Think of AS 10 as the rulebook for how a company accounts for its tangible long-term assets — land, buildings, machinery, vehicles, computers — anything held for production, supply of goods/services, rental, or administration (not for resale). The standard answers three big questions: When do you record an asset? At what value? How do you write it down over time?
Recognition happens when two conditions are BOTH met: (1) it is probable that future economic benefits will flow to the company, and (2) the cost can be measured reliably. Day-to-day repairs fail condition 1 — they just maintain, not enhance. A major overhaul that extends useful life? That passes both tests, so capitalise it.
Initial measurement is always at cost. Cost = Purchase price (net of trade discounts, GST if not recoverable) + directly attributable costs (freight, installation, site preparation, professional fees) + estimated dismantling/restoration costs (discounted to present value). Interest during construction is capitalised only if AS 16 applies (qualifying asset). After recognition, AS 10 allows two models — the Cost Model (cost minus accumulated depreciation minus impairment) or the Revaluation Model (fair value at revaluation date minus subsequent depreciation). If you choose revaluation, you must apply it to the entire class of assets (e.g. all plant & machinery), not cherry-pick. Revaluation surplus goes to Other Comprehensive Income (OCI), not P&L — but a downward revaluation hits P&L unless a previous surplus exists for that asset.

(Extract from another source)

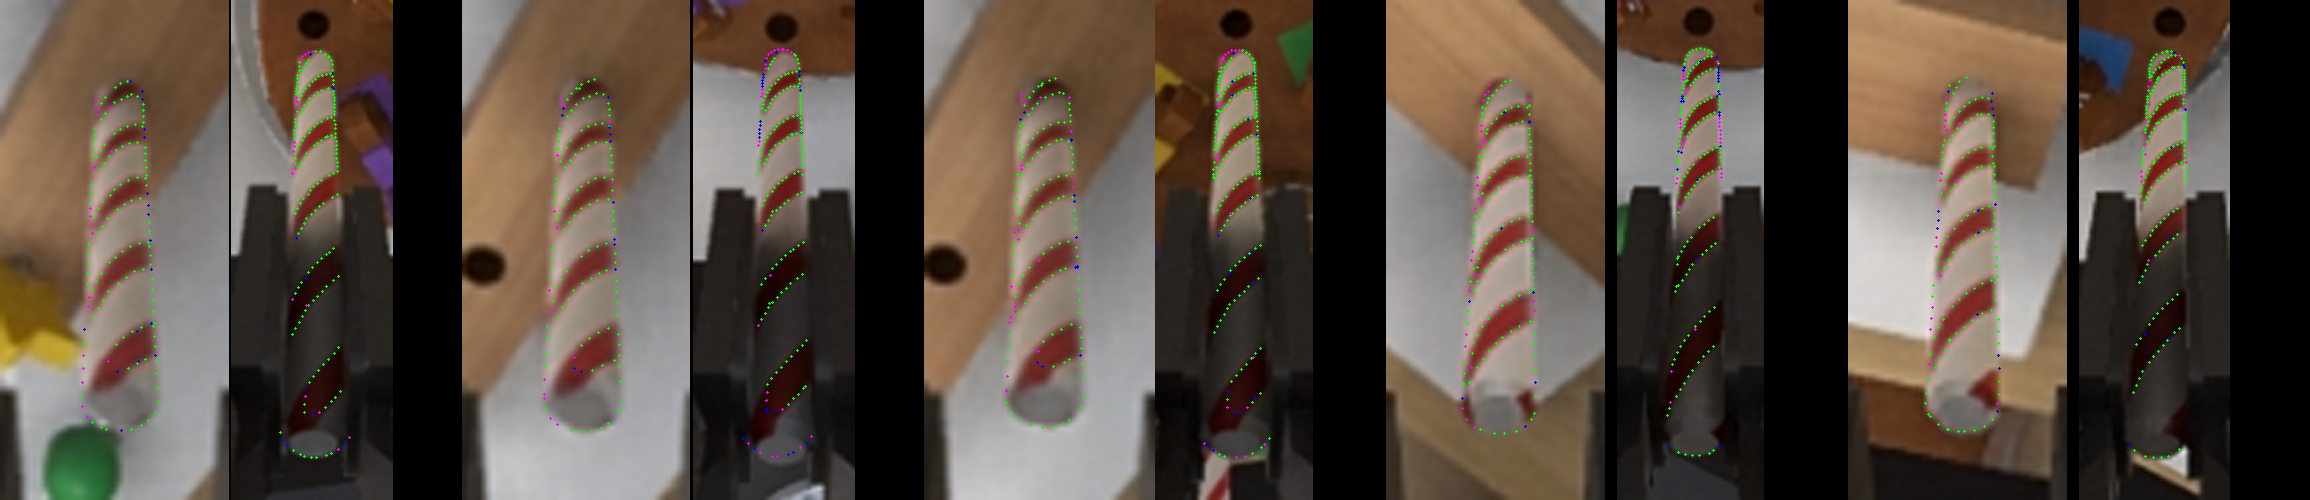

Depreciation under AS 10 uses the component approach — if a part of an asset has a cost that is significant relative to the total, depreciate it separately over its own useful life. Classic exam example: an aircraft body vs. its engines. The standard does NOT prescribe specific rates (unlike the Companies Act Schedule II), but useful life and residual value must be reviewed at least at each financial year-end. Derecognition (removing the asset from books) happens on disposal or when no future economic benefits are expected; any gain/loss goes to P&L. Spare parts qualify as PPE only if they meet the recognition criteria above — otherwise they sit in inventory.